Sulit bagi Muslim Prancis Memilih Capres Jelang Pilpres, Semua Kandidat Islamofobia

  • Bagikan
Ilustrasi. (int)

Selama lima tahun terakhir, pemerintah Macron telah mengesahkan sejumlah undang-undang dan aturan untuk mengatasi ekstremisme agama dan menjaga nilai-nilai sekuler nasional. Namun hal itu telah membuat banyak Muslim seperti Troadec merasa bahwa islamofobia sedang bangkit.

Rekan Troadec, Sherazade Rouibah, mengatakan dirinya tahu bahwa tawaran Macron kepada pemilih Muslim dalam dua putaran pemilihan bersifat sinis.
Macron pekan lalu memberi ucapan selamat kepada seorang wanita muda Muslim di Strasbourg yang mengenakan hijab karena menyebut dirinya seorang feminis.

"Ini seperti, 'Oh, selama lima tahun Anda menentang kami, dan kini Anda tertarik dengan suara kami?' Dan yang terburuk adalah kami memilihnya karena Le Pen lebih buruk daripada dia," kata Rouibah sambil tertawa.

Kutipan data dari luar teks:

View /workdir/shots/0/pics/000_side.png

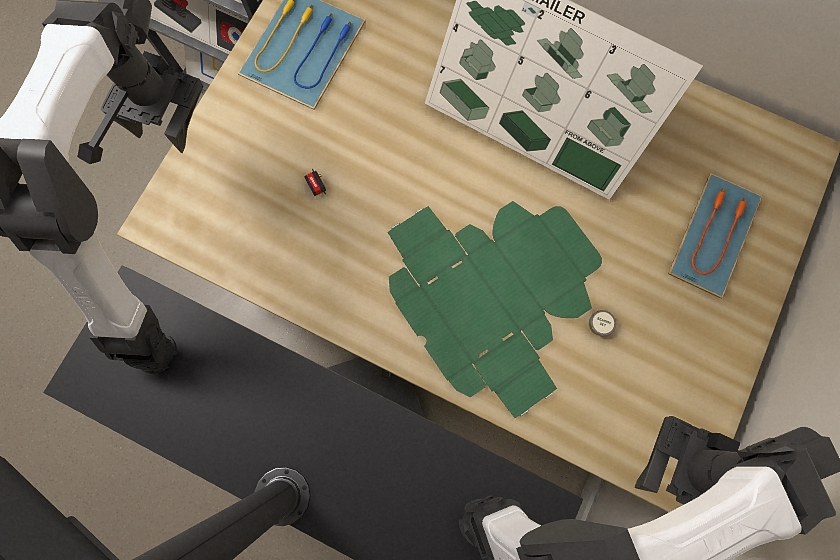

Jajak-jajak pendapat menunjukkan kecil peluang Le Pen memenangi pemilihan pada Minggu tapi bukan tidak mungkin. Pada 2017, ketika kedua kandidat saling berhadapan, Macron mengalahkan Le Pen dengan 66,1 persen suara. Yang jelas, tidak semua pemilih Muslim akan memberikan suara kepada Macron.

Persepsi bahwa Macron telah mengadopsi kebijakan sayap kanan dalam ekonomi dan politik identitas, bahwa dia "presiden kaum berada" dan jauh dari rakyat akan mendorong sebagian orang untuk memilih Le Pen, dan sebagian lainnya tidak memberikan suara.

"Ada orang yang akan memilih dia (Le Pen) dan yang mengatakan demikian," kata Troadec.

Di sebuah masjid di Villeurbanne, kawasan multietnik di pinggiran kota Lyon, Hedi Baiben, mengatakan banyak jamaah merasa berat untuk memilih Macron, bahkan jika menurutnya pilihan yang masuk akal adalah memilih yang bukan sayap kanan.